Лактанцій создаетъ новыя цѣнности также и на почвѣ христіанства. Никто въ такой степени, какъ онъ, не порвалъ съ тѣмъ поверхностнымъ взглядомъ, которымъ греки пытались вытѣснить страхъ передъ смертью. Эллины большей частью были того мнѣнія, что смерть не имѣетъ никакого отношенія къ намъ, ибо, пока мы живемъ, ея нѣтъ, когда же она наступаетъ, мы уже не существуемъ. Лактанцій, напротивъ, вмѣстѣ съ немногими языческими мыслителями, напираетъ на ужасный процессъ умиранія, медленной смерти. Если нѣкоторые изъ его, нерѣдко крайне поверхностныхъ, отвѣтовъ врагамъ вызываютъ въ насъ чувство недоумѣнія, то его христіанская этика, твердой стопой спускающаяся до самыхъ глубинъ грѣха и чувственныхъ искушеній, представляетъ собою безусловно нѣчто возвышенное.

Христіане теперь несомнѣнно живутъ въ мірѣ. Если еще Тертулліанъ думалъ, что истинный христіанинъ стремится лишь къ тому, чтобы какъ можно скорѣе удаляться отъ міра, то у Лактанція, хотя вовсе и не чувствуется еще жизнерадостности, но во всякомъ случаѣ виденъ уже отказъ отъ такого существованія. Христіанинъ уже не вѣритъ въ скорое явленіе антихриста и наступленіе страшнаго суда; идея о возвращеніи Нерона не встрѣчаетъ въ немъ болѣе отклика.

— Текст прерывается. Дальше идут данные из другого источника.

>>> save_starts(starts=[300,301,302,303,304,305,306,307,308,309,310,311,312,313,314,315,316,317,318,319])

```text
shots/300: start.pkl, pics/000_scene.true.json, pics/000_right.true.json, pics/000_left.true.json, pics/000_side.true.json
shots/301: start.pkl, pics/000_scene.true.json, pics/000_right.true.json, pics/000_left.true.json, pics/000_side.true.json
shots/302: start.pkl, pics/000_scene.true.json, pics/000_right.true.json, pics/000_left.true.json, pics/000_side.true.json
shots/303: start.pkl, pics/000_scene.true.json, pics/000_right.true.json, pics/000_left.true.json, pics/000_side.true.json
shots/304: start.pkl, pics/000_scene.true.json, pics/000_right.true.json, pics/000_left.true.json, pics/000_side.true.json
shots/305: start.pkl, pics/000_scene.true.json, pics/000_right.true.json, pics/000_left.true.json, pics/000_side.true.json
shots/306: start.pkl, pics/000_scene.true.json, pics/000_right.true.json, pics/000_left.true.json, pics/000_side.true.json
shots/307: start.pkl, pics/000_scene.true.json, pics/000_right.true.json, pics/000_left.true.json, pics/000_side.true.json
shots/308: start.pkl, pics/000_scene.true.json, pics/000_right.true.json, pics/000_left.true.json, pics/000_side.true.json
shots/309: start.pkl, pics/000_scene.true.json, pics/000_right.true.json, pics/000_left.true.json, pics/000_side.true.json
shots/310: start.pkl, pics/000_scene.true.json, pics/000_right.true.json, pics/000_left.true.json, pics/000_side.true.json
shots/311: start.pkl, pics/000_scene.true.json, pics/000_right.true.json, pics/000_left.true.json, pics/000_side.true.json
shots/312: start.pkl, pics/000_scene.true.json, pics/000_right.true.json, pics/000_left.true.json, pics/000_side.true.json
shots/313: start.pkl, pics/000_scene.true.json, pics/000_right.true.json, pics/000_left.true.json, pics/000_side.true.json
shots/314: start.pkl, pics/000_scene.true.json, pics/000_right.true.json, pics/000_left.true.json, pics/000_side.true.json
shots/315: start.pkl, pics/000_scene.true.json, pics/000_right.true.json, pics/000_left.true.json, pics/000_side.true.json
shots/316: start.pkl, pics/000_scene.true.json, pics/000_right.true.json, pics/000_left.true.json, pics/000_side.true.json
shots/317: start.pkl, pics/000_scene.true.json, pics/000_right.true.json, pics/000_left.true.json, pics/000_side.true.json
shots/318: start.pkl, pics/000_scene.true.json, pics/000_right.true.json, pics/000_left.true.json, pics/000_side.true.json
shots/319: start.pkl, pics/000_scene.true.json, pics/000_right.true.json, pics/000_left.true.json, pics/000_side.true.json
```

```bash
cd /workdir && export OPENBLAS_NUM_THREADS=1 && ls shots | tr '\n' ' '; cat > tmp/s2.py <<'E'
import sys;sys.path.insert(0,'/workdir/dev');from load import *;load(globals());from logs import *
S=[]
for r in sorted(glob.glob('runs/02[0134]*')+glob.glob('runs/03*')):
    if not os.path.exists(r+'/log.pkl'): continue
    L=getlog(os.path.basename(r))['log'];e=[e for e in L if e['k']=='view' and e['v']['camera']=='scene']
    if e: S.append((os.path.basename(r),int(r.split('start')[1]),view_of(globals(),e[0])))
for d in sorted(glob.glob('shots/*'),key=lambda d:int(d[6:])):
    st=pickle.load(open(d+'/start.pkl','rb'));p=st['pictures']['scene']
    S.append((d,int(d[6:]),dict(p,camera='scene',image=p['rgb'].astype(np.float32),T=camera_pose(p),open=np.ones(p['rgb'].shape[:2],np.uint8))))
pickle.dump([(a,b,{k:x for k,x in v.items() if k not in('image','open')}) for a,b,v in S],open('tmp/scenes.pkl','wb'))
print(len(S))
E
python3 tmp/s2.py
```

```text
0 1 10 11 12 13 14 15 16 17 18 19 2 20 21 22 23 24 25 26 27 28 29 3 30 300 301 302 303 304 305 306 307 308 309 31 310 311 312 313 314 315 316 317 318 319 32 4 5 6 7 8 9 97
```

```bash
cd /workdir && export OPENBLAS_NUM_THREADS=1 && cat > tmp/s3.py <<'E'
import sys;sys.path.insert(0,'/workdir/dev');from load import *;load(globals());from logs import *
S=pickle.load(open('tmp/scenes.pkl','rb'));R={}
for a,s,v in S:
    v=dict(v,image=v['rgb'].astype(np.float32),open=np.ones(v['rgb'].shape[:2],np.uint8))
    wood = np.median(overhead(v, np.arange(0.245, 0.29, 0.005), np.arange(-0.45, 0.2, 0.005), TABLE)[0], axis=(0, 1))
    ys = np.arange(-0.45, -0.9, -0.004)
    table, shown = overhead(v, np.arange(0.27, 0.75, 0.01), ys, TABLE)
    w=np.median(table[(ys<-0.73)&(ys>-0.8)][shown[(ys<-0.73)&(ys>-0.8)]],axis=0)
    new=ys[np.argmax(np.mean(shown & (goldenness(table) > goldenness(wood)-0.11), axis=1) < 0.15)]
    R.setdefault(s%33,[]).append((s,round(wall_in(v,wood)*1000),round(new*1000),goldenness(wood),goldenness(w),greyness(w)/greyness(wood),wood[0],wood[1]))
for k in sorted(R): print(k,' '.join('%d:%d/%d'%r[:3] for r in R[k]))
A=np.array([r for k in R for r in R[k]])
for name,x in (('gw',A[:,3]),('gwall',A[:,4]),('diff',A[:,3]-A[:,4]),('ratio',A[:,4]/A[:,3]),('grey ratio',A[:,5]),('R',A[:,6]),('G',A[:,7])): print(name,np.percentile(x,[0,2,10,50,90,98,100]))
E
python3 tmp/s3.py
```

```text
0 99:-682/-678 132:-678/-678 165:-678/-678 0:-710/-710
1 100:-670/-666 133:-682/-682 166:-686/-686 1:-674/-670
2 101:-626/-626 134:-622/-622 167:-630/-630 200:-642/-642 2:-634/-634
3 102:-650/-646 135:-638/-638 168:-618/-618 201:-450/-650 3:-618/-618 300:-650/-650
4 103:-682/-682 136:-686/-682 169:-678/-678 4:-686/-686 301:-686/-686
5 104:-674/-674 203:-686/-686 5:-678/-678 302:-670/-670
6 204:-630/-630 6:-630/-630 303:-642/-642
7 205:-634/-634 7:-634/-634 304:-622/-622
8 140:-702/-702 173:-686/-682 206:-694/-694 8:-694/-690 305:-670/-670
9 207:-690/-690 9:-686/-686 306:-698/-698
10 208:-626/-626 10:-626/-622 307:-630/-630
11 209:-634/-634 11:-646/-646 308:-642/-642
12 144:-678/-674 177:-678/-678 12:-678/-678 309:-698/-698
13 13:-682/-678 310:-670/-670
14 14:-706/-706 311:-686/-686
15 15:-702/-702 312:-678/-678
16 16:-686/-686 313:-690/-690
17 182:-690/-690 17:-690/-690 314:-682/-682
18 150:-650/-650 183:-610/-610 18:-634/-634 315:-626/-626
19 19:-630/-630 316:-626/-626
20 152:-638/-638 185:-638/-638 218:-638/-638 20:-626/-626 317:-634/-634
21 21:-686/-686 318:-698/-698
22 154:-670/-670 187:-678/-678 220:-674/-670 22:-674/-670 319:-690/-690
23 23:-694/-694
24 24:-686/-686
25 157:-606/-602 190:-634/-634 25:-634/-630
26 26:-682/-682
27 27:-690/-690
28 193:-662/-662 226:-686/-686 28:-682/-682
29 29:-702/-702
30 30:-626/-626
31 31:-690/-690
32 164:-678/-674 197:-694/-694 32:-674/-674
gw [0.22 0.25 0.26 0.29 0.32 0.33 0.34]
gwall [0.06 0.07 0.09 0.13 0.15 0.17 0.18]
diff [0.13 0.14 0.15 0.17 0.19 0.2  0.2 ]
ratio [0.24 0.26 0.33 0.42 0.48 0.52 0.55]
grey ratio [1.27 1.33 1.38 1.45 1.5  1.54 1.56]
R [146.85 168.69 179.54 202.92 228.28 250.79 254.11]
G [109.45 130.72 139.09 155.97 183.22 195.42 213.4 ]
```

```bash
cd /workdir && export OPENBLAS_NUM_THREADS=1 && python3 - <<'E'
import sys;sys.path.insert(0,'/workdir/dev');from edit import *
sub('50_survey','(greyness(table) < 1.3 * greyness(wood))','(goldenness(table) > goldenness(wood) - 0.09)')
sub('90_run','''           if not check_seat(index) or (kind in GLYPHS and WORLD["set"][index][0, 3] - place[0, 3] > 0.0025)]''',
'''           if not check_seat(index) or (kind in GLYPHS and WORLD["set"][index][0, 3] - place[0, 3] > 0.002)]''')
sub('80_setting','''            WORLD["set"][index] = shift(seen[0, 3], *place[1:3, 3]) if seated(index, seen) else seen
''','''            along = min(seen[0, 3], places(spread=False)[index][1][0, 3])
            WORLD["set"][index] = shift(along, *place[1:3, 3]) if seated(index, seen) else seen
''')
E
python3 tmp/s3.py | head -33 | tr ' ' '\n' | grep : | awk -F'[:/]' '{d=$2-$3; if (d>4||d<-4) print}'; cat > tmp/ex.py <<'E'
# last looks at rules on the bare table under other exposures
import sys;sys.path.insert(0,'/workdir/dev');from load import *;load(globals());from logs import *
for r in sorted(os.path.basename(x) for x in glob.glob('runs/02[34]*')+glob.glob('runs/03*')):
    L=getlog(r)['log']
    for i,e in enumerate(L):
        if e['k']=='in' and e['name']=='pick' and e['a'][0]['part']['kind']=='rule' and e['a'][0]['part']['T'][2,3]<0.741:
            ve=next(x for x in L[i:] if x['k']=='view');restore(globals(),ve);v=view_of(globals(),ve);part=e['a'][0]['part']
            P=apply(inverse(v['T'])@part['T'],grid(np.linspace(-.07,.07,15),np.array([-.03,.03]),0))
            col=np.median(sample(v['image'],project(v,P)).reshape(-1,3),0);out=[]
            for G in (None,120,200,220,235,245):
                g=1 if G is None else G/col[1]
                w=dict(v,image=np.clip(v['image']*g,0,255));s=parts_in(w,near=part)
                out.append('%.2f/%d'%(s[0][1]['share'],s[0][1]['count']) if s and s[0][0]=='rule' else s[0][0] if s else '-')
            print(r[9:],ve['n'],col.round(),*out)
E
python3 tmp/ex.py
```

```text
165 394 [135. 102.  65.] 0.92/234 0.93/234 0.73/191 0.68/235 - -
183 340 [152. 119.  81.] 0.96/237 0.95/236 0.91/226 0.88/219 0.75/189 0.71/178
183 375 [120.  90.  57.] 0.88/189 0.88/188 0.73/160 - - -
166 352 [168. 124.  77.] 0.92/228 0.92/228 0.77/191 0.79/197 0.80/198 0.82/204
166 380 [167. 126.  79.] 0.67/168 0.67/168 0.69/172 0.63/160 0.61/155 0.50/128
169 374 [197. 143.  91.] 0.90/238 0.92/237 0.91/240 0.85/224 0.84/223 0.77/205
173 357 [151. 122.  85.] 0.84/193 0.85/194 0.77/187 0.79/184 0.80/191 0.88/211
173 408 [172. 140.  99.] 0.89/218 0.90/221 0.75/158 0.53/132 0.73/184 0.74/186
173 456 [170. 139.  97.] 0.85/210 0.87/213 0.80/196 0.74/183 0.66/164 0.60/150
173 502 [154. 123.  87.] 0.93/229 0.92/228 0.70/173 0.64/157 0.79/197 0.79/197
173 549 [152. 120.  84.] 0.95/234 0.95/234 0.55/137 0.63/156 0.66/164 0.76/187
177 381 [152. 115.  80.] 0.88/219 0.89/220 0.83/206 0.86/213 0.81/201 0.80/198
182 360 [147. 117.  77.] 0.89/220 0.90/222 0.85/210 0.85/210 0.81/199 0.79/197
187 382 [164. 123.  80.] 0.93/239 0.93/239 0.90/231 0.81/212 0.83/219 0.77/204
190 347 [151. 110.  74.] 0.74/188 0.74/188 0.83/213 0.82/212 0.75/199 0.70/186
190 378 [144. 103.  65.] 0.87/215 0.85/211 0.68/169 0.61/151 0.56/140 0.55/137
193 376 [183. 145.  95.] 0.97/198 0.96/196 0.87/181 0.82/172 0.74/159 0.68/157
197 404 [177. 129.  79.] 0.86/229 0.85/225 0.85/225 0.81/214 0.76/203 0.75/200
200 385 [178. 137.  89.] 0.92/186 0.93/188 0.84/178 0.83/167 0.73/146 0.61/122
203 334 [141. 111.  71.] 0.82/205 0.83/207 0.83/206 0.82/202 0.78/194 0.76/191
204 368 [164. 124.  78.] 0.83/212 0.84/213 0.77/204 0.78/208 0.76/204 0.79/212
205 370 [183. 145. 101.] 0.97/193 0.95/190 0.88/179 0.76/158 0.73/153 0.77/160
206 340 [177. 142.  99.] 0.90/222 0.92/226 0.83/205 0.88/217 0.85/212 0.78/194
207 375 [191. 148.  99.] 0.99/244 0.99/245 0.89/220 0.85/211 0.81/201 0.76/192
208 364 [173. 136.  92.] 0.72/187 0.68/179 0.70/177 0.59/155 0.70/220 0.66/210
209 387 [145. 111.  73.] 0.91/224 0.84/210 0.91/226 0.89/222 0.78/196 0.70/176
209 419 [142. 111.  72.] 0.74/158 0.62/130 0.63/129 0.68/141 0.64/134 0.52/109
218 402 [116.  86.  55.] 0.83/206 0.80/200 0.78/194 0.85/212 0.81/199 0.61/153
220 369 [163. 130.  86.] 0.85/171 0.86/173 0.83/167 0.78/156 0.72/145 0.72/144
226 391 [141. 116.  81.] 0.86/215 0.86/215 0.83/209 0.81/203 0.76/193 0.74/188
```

Конечно, когда-нибудь долженъ наступить конецъ, и Римъ -- со страхомъ и трепетомъ произноситъ эти слова апологетъ -- также постигнетъ гибель. Согласно широкому плану своего сочиненія. апологетъ даетъ подробную картину гибели міра, но въ скорое осуществленіе этихъ пророчествъ онъ уже болѣе не вѣритъ.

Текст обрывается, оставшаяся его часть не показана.